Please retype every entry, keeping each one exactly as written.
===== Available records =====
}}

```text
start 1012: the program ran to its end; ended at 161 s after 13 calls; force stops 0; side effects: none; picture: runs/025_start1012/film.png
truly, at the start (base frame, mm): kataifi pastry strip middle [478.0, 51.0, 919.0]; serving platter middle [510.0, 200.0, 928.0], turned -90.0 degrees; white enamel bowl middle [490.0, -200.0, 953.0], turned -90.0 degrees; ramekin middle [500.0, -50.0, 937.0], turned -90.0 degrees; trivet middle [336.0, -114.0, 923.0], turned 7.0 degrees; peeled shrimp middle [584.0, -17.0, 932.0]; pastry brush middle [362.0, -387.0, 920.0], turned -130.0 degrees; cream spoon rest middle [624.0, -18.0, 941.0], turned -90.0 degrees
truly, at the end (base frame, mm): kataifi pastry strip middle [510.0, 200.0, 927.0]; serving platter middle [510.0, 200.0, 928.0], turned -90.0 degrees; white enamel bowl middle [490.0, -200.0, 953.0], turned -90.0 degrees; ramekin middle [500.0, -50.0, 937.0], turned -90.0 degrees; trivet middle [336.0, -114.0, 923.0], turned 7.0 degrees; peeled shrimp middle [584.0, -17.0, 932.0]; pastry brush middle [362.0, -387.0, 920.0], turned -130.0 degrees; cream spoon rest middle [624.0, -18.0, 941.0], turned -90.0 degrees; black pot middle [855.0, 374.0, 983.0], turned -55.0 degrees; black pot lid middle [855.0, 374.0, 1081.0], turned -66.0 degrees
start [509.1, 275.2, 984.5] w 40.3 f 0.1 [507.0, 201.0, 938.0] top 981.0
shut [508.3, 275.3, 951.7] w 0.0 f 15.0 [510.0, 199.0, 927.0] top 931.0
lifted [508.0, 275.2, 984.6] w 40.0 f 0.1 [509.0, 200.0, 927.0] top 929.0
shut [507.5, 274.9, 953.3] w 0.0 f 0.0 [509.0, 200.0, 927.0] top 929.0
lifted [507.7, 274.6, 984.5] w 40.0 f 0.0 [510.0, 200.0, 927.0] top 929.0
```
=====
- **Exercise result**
}}

```text
start 1012: the program ran to its end; ended at 161 s after 13 calls; force stops 0; side effects: none; picture: runs/025_start1012/film.png
truly, at the start (base frame, mm): kataifi pastry strip middle [478.0, 51.0, 919.0]; serving platter middle [510.0, 200.0, 928.0], turned -90.0 degrees; white enamel bowl middle [490.0, -200.0, 953.0], turned -90.0 degrees; ramekin middle [500.0, -50.0, 937.0], turned -90.0 degrees; trivet middle [336.0, -114.0, 923.0], turned 7.0 degrees; peeled shrimp middle [584.0, -17.0, 932.0]; pastry brush middle [362.0, -387.0, 920.0], turned -130.0 degrees; cream spoon rest middle [624.0, -18.0, 941.0], turned -90.0 degrees
truly, at the end (base frame, mm): kataifi pastry strip middle [510.0, 200.0, 927.0]; serving platter middle [510.0, 200.0, 928.0], turned -90.0 degrees; white enamel bowl middle [490.0, -200.0, 953.0], turned -90.0 degrees; ramekin middle [500.0, -50.0, 937.0], turned -90.0 degrees; trivet middle [336.0, -114.0, 923.0], turned 7.0 degrees; peeled shrimp middle [584.0, -17.0, 932.0]; pastry brush middle [362.0, -387.0, 920.0], turned -130.0 degrees; cream spoon rest middle [624.0, -18.0, 941.0], turned -90.0 degrees; black pot middle [855.0, 374.0, 983.0], turned -55.0 degrees; black pot lid middle [855.0, 374.0, 1081.0], turned -66.0 degrees
start [509.1, 275.2, 984.5] w 40.3 f 0.1 [507.0, 201.0, 938.0] top 981.0
shut [508.3, 275.3, 951.7] w 0.0 f 15.0 [510.0, 199.0, 927.0] top 931.0
lifted [508.0, 275.2, 984.6] w 40.0 f 0.1 [509.0, 200.0, 927.0] top 929.0
shut [507.5, 274.9, 953.3] w 0.0 f 0.0 [509.0, 200.0, 927.0] top 929.0
lifted [507.7, 274.6, 984.5] w 40.0 f 0.0 [510.0, 200.0, 927.0] top 929.0
```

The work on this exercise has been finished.